Parasite destruction failures at Barbatella, Wyndemere Country Club, and Santi's New York Pizza represent a different category of risk. Anisakis, a parasitic roundworm found in raw or undercooked fish, causes severe abdominal pain and can require surgical removal. The FDA protocol is specific: fish served raw or undercooked must be frozen to a precise temperature for a defined period before service. Skipping that step is not a labeling issue. It is a direct exposure pathway.
The Longer Record
The data does not provide prior inspection counts for the facilities featured this week, which limits the ability to place these findings in a multi-year context. What the single-week snapshot does show is a county where 12 of 32 inspected facilities, more than one in three, carried two or more high-severity violations in the same seven-day period.

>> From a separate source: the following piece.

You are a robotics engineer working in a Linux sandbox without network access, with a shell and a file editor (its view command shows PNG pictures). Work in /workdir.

The geographic spread is notable. Naples and Marco Island both appeared repeatedly on the worst-performers list, and the violations were not concentrated in one cuisine type or price point. Wyndemere Country Club, a private club setting, and Champion Billiards, a bar and entertainment venue, drew the same number of high-severity violations. Barbatella, a sit-down Italian restaurant on Naples' restaurant row, recorded food not cooked to minimum temperature alongside a fine-dining steakhouse citing unapproved food sources two miles away on Marco Island.
What connects these facilities is not their price point or their neighborhood. It is the absence of the most basic management controls: written health policies, functioning handwashing infrastructure, and documentation that the food on the plate came from a source someone can name.
Santi's New York Pizza on Radio Road was cited for both shellfish traceability failures and parasite destruction protocol gaps. A pizzeria sourcing and serving shellfish without the records to show where that shellfish came from is a facility one sick customer away from an investigation it cannot assist.